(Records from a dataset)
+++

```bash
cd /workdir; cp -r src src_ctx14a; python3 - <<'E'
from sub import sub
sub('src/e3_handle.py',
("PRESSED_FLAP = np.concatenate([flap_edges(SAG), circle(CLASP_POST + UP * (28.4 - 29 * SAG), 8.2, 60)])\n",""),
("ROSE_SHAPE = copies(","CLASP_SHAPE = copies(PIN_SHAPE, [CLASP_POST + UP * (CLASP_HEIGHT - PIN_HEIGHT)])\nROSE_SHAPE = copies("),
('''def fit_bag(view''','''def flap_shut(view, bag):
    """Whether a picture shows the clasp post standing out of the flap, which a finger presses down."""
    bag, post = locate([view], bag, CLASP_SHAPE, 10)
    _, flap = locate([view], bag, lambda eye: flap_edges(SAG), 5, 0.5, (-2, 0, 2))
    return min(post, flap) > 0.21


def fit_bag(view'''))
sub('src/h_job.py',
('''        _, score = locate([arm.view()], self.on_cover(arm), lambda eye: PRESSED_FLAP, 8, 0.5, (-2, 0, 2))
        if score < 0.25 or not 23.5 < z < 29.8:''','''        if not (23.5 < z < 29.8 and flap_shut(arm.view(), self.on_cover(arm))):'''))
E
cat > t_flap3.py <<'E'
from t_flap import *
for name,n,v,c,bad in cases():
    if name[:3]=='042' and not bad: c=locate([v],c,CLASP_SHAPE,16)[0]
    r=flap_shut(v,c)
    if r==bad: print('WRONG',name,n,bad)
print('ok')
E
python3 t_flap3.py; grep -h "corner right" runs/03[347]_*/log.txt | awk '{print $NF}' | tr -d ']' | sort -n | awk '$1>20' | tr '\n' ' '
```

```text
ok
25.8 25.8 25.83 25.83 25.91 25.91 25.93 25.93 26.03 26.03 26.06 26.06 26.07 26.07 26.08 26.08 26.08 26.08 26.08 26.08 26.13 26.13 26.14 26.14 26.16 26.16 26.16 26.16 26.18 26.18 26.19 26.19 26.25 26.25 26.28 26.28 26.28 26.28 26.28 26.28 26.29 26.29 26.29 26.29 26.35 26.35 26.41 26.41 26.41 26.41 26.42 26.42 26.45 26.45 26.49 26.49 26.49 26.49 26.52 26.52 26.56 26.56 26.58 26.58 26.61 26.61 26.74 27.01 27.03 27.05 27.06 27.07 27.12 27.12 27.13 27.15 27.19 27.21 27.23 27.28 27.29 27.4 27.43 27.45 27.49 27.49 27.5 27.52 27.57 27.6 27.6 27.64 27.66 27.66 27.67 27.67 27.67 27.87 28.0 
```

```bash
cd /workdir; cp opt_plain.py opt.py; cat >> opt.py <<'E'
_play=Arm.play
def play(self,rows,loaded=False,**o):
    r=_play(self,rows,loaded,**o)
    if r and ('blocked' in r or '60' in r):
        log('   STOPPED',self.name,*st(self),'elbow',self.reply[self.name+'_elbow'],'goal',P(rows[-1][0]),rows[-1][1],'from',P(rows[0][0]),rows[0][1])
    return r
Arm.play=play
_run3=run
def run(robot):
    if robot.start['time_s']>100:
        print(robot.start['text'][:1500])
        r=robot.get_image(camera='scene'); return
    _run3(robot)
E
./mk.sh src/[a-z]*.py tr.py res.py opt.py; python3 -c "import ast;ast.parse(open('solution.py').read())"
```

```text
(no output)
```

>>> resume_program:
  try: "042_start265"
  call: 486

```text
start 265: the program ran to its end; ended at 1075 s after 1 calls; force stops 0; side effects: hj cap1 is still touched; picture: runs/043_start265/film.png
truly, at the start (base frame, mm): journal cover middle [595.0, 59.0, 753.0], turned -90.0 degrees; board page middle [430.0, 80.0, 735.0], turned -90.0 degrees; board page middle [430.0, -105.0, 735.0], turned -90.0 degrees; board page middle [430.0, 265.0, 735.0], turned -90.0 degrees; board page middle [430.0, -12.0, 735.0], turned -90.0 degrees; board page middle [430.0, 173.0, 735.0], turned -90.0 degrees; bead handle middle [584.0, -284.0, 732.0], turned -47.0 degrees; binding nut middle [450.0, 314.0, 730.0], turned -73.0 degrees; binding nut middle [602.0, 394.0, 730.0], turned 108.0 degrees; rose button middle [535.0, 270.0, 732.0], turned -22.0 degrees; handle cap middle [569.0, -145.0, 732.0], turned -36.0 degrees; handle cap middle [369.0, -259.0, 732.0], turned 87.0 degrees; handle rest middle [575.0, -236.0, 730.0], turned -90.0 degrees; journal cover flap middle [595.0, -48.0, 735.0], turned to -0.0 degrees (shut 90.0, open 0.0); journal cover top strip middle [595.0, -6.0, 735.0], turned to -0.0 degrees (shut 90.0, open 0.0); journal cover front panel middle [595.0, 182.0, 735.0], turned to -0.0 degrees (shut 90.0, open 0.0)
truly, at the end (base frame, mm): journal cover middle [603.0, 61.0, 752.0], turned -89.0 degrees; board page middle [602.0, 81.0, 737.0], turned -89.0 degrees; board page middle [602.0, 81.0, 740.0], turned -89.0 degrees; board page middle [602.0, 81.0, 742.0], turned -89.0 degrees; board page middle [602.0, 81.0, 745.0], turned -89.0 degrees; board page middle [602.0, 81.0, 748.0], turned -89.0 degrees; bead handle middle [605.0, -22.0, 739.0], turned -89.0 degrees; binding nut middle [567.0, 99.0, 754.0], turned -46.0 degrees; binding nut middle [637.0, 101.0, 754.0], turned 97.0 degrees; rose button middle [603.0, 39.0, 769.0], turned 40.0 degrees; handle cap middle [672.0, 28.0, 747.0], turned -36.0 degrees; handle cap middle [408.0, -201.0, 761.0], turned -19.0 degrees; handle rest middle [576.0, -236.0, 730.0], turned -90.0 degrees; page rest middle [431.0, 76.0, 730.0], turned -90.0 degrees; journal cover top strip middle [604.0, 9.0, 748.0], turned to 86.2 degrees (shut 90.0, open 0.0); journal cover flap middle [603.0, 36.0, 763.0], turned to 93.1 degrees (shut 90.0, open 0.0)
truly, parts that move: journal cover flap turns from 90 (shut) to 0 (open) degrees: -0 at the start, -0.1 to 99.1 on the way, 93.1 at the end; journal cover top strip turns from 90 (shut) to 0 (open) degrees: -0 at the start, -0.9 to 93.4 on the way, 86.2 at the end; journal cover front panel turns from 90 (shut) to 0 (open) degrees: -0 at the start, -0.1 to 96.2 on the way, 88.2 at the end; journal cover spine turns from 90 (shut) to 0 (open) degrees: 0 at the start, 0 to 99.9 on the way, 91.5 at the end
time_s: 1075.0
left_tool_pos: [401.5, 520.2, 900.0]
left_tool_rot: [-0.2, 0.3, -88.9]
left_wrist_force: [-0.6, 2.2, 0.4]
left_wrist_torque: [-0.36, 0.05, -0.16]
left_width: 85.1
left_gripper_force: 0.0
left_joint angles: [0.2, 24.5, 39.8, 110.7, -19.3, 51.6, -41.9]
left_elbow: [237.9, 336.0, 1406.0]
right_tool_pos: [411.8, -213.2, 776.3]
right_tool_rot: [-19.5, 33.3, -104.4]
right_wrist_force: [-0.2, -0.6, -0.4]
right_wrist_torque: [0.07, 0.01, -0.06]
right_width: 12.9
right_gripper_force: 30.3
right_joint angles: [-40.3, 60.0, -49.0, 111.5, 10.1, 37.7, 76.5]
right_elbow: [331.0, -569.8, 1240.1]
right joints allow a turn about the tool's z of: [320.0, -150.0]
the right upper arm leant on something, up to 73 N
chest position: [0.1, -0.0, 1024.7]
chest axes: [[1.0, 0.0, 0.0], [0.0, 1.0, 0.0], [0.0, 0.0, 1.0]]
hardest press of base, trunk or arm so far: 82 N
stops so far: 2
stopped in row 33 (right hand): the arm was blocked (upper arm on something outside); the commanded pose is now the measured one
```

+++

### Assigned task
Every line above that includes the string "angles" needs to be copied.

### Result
left_joint angles: [0.2, 24.5, 39.8, 110.7, -19.3, 51.6, -41.9]
right_joint angles: [-40.3, 60.0, -49.0, 111.5, 10.1, 37.7, 76.5]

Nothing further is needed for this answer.